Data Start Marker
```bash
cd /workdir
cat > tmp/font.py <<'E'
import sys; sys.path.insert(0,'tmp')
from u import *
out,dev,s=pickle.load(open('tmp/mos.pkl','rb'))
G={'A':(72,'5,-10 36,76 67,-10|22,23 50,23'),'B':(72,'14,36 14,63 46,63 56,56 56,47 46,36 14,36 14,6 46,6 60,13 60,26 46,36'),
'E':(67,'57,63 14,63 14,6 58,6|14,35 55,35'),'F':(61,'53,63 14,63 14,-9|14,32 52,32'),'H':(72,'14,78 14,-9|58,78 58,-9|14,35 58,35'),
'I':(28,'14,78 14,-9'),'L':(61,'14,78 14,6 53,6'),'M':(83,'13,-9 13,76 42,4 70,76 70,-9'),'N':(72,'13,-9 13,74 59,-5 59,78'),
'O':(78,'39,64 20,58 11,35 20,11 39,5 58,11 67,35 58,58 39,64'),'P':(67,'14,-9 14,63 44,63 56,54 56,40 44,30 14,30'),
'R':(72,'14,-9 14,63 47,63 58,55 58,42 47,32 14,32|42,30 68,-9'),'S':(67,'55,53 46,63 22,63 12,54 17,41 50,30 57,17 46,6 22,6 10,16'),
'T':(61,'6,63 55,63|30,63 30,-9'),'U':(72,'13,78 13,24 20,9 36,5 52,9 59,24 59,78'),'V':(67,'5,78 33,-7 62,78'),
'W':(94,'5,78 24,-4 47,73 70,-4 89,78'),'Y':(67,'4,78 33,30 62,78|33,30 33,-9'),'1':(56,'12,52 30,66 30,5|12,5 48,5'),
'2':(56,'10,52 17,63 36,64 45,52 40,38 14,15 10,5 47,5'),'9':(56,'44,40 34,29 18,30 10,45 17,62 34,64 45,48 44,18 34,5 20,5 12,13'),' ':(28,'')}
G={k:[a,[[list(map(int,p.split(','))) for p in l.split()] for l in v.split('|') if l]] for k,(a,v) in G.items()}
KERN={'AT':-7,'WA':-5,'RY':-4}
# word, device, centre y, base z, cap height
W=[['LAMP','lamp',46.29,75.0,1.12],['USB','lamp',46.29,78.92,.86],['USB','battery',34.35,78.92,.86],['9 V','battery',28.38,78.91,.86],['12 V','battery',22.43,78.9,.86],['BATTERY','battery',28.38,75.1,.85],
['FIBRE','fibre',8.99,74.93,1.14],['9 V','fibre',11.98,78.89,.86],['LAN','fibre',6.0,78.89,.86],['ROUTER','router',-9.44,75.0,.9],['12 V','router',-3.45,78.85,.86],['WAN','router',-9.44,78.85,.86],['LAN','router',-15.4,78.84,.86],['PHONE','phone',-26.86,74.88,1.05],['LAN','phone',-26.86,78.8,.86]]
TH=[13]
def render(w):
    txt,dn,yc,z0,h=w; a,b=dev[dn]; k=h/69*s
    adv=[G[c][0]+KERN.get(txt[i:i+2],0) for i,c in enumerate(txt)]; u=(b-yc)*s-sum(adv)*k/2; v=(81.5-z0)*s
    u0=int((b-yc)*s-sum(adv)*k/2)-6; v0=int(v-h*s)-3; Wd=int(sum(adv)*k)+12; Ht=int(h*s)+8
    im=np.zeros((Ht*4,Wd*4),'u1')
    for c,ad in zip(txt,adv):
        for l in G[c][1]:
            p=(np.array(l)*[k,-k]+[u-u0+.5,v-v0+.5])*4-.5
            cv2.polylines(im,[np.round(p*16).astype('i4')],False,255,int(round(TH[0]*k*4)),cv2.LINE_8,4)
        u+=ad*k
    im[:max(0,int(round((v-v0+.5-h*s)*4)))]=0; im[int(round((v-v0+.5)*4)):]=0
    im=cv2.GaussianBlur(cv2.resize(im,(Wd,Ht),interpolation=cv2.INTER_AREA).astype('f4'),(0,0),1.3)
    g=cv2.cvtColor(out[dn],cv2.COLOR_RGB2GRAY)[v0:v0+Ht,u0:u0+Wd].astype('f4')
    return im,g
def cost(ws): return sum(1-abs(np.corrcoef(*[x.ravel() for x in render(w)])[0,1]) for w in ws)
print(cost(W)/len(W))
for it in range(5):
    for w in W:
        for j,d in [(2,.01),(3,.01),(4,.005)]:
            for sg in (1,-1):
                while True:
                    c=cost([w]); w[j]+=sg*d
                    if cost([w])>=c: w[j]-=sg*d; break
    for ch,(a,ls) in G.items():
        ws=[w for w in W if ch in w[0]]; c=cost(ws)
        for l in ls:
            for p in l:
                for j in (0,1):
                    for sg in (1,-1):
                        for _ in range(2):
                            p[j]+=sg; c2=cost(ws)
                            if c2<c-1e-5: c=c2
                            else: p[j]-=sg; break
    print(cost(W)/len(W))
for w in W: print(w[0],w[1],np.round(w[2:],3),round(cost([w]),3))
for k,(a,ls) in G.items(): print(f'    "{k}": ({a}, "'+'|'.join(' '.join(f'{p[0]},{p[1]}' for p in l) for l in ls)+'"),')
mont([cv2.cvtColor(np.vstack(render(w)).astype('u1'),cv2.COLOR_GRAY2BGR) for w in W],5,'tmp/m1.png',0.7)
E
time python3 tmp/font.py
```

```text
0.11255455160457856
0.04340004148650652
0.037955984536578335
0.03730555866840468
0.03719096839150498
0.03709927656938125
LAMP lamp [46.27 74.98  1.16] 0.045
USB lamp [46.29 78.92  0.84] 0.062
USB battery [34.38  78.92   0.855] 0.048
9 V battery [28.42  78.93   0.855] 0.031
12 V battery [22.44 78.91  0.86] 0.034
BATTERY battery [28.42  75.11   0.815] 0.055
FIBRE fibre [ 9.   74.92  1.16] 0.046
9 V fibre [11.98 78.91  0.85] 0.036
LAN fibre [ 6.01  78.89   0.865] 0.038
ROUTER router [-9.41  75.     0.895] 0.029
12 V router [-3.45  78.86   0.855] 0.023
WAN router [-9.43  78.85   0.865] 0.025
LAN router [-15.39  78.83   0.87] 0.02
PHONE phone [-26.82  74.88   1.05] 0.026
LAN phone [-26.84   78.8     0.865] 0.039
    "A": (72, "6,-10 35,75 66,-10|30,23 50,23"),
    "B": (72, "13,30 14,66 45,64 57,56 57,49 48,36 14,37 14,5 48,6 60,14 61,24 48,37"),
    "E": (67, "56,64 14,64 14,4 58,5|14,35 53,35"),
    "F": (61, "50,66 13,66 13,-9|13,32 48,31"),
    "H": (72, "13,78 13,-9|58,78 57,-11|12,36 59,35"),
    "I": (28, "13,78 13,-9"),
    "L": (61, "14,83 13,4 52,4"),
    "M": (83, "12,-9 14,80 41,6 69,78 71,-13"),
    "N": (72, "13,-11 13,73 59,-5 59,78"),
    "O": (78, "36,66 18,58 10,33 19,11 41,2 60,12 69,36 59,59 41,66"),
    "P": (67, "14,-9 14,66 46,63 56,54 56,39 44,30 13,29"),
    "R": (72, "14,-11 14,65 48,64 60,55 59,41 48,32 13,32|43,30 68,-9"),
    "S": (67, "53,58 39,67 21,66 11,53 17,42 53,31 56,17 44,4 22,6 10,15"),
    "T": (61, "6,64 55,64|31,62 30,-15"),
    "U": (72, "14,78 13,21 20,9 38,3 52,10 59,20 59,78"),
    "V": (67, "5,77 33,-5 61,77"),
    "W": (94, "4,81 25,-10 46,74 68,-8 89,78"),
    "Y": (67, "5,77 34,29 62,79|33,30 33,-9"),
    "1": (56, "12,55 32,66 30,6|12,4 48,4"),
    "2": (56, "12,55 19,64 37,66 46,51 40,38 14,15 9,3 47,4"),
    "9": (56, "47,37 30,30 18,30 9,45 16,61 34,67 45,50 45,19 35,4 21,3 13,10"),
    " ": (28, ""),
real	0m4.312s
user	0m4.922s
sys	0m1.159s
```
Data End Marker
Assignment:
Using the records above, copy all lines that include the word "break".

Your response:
                    if cost([w])>=c: w[j]-=sg*d; break
                            else: p[j]-=sg; break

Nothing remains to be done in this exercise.